I’ve generally never had trouble remembering my dreams. I often write them down if my journal is in reach, or I text someone as quickly as I can if I dream about them. I dream in color, and I remember the last time I had a dream in black and white was in the sixth grade. I still have the dream analysis book from middle school that told me it was rare to dream in color. Ever since then, I’ve tried to keep a better grip on my mind.

My dream this morning consisted of two parts. The first, I was in a cool media store with my best friend, who was playing an old video game while wrapped in a blanket; I don’t think I have ever seen him play a video game in the four years I’ve known him. I have dreams where I am digging through a vintage thrift store quite often, and I’m always looking for Spice Girls memorabilia because I’ll always hang on to a memory of being in Target circa 1997 and beginning my collection for the first time.

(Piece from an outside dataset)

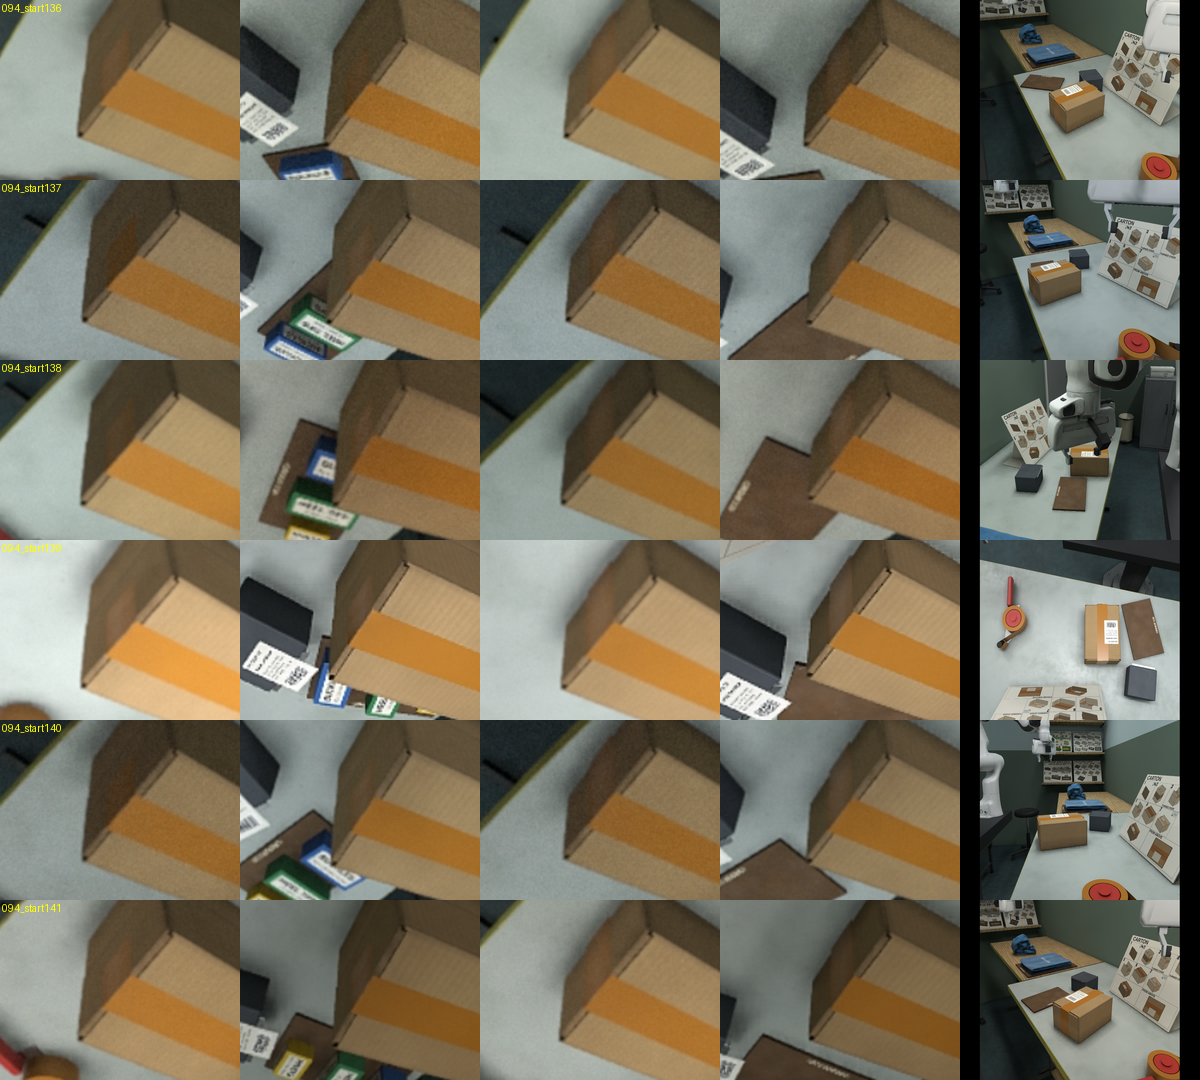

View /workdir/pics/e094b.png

The next part of the dream is why I think it’s worthy of analysis, and relevant to my current situation, I guess. I was dancing around in my grandparents’ backyard, and it was as if I was watching myself do it. I was completely carefree (HA.) and threw myself on the ground after I got too tired of dancing. I made note of the sticks that were caught in my hair but decided to let them stay- something I wouldn’t do in real life! The next thing I knew, several people began walking out of my grandparents’ house, dressed in extremely fancy attire, and it quickly hit me I was supposed to be at A THING. I was supposed to be in my Sunday best DOING SOMETHING.

I then rushed up to a really fancy lady and started apologizing profusely for the sticks in my hair and dirt on my face. She told me it was okay, but sort of looked twice at me, wondering HOW I could have possibly forgotten the fancy event. I think my Granny sort of gave me a “you’re doing this AGAIN?” type of look. Apparently dream Taylor is fond of getting dirty and missing commitments.

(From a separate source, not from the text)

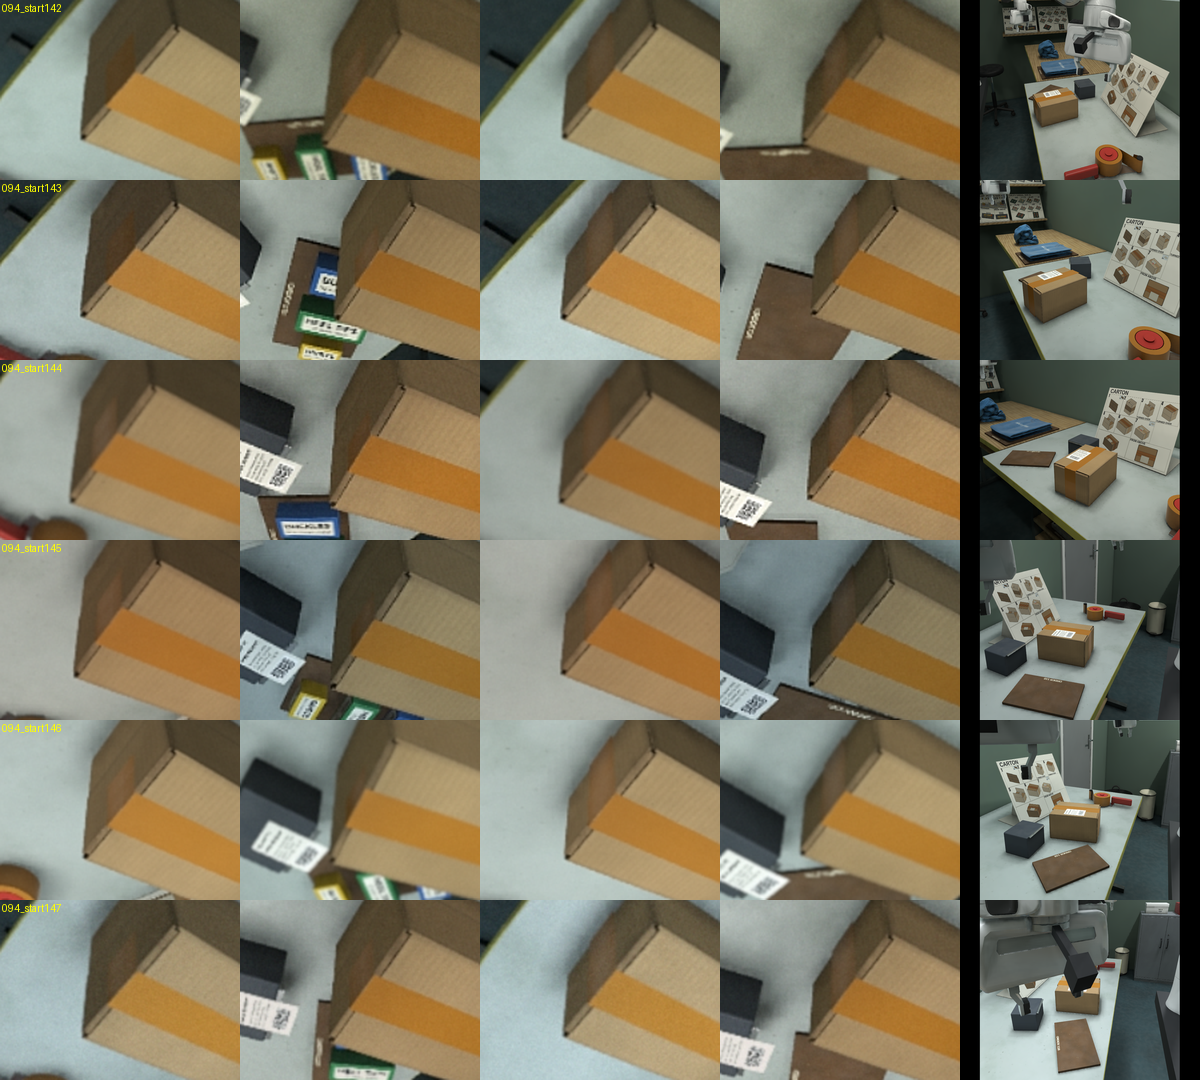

I woke up with a ton of questions. I’m going through what I would call a “post grad limbo period” where I absolutely do not have an answer for the “what’s next” question so please don’t bother asking. Keeping this in mind, I’m wondering if I’m extremely worried about missing opportunities because I’m not sure what is coming next. Is it more comfortable to fall and get my face dirty than to spend a lot of time having my hair done so I can go to events, as if they would bring some sort of importance to my life, or speak to some hidden desire for status. It’s definitely embarrassing sometimes to feel like I am the only one who is confused during this limbo period.

I also saw a cat in the window. I also think too much about everything, and perhaps my desire to analyze my dreams from a young age is a reason why I think too much about everything. Who knows? Dreams are weird. Hopefully my teeth won’t REALLY fall out.